A la façon du bon cuisinier qui aime à « fatiguer » la salade pour lui donner son meilleur goût, le Pape Benoît XVI n’a pas cessé, depuis son discours de Ratisbonne, de « fatiguer » le dogme chrétien. Les plus réactionnaires des catholiques trouvèrent sans doute cela fatigant, toujours est-il qu’aujourd’hui il est très fatigué et il démissionne, ne se sentant pas les forces nécessaires, dit-il, pour persévérer.

Par le discours de Ratisbonne (22 septembre 2006), le Pape, ré-ouvrant le débat millénaire « foi et raison », déclencha une polémique très vive dont l’islam se perçut être la cible alors que la véritable cible était la remise en question du dogme catholique.

Les discours ultérieurs du Pape précisèrent les deux points sur lesquels il introduisait une nouveauté, dont la portée métaphysique fut si inconcevable pour de nombreux chrétiens qu’elle passa pratiquement inaperçue des médias. Il faut dire que ceux-ci étaient plus attentifs au sort de la procréation dont pouvait parler le Pape, qu’à celui du procréateur divin dont il parlait sur un autre plan.

Dans un livre collectif récent « Nouveau regard sur la loi naturelle » (éd.

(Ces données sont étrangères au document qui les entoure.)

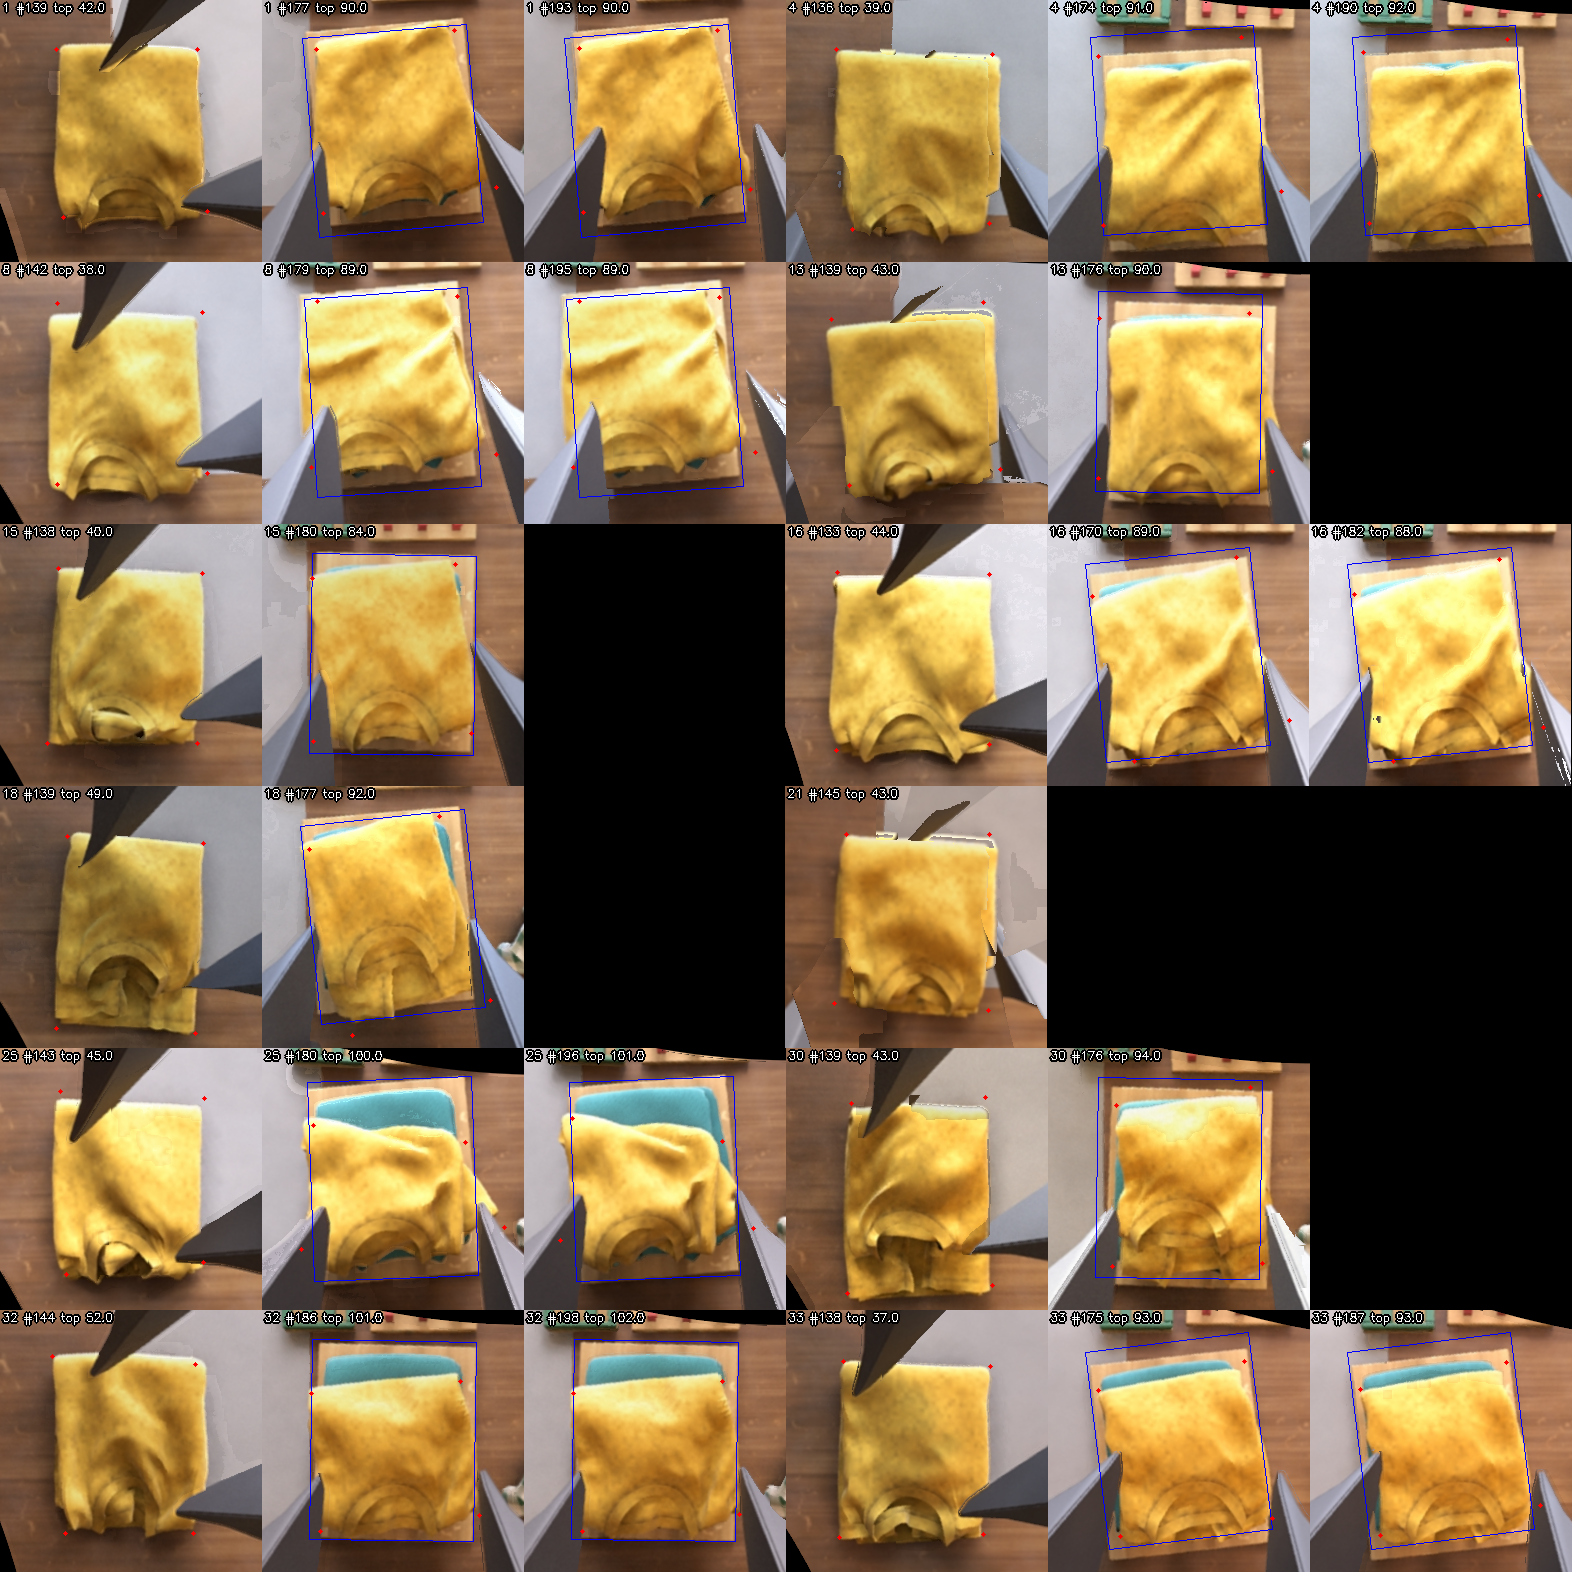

Cerf 2009), ces nouveautés étaient explicitées sans aucun écho médiatique.

Ce silence des médias posait deux questions : la presse catholique était-elle offensée ou intimidée par le rapport que le Pape entretenait avec le dogme : élargissait-il son contenu ou le transgressait-il ? Effectivement, que devenait dans ce « nouveau regard » la bonne nouvelle évangélique ?

La question posée était en effet celle-ci : dans la mesure où le Pape disait aux hommes que la voix du créateur ne cessait de lui parler directement par l’entremise des dix paroles, quelle place faisait-il désormais à Saint-Paul ? En effet, l’apôtre ne cessait de dire que, depuis le péché originel, le père créateur ne pouvait plus transmettre aux hommes sa parole vivante mais seulement la lettre d’une loi dépouillée de tout esprit vivifiant ?

Dès lors, quelle conséquence un chrétien pouvait tirer du fait que pour Benoît XVI, le père n’était plus, comme le disait le dogme, un Dieu muet, mais tout au contraire un Dieu vivant ne cessant de se faire entendre par ces dix paroles ?

Si on veut comprendre la nouveauté du regard et de l’écoute dont parle le Pape, il faut revenir à la confidence qu’il nous fait à l’occasion de son pèlerinage à Auschwitz : le type d’émotion qui fut la sienne est différente de celle dont firent état les carmélites qui auraient souhaité l’existence, dans le camps, d’un lieu de prière, d’un carmel où la croix du Christ aurait pu être le lieu où sa voix, identifiée à celle de toutes les victimes, aurait pu se faire entendre : «Mon dieu pourquoi m’as tu abandonné ?».

Donnons la parole à Benoît XVI pour faire entendre à quel point son expérience fut toute autre et comment il fut porté à nouer une relation vivante avec la parole que Dieu le père donna au Sinaï. « L’échec du 3ème Reich qui avait voulu écraser le peuple juif dans sa totalité avait en vérité, à travers l’anéantissement de ce peuple, voulu tuer le Dieu qui avait appelé Abraham et qui, en parlant du Sinaï, avait fixé les critères d’orientation de l’humanité ».

Dès lors, les 10 paroles sont à la fois la révélation mystique de la parole vivante du Père assassiné et en même temps, fondatrice de la loi naturelle. Ces paroles ne correspondent plus au regard qui était anciennement celui de l’Eglise sur elles. Dans une homélie récente du 8 janvier 2011, Benoît XVI évoque ainsi le grand « oui » par lequel il est possible de s’ouvrir aux 10 commandements : « ils ne sont pas un ensemble d’interdits de « non… ». Ils représentent en réalité une grande vision de la vie. Ils sont un « oui » à un Dieu qui donne sens à l’existence (les trois premières paroles) ou à la famille (4ème commandement) ou à la vie (5ème commandement) ou à l’amour social (6ème commandement) ou à la solitude et à la justice (7ème commandement) ou à la vie (8ème commandement) ou au respect de l’autre (9ème commandement).

Ces 10 paroles deviennent progressivement l’axe autour duquel s’organise une « concordance » mystique : la traduction grecque de la bible en hébreu est pour le Pape beaucoup plus qu’une simple « traduction » ; elle est ce par quoi la foi et la raison sont dans une mystique faisant concorder la foi biblique de la transcendance et la morale laïque universelle.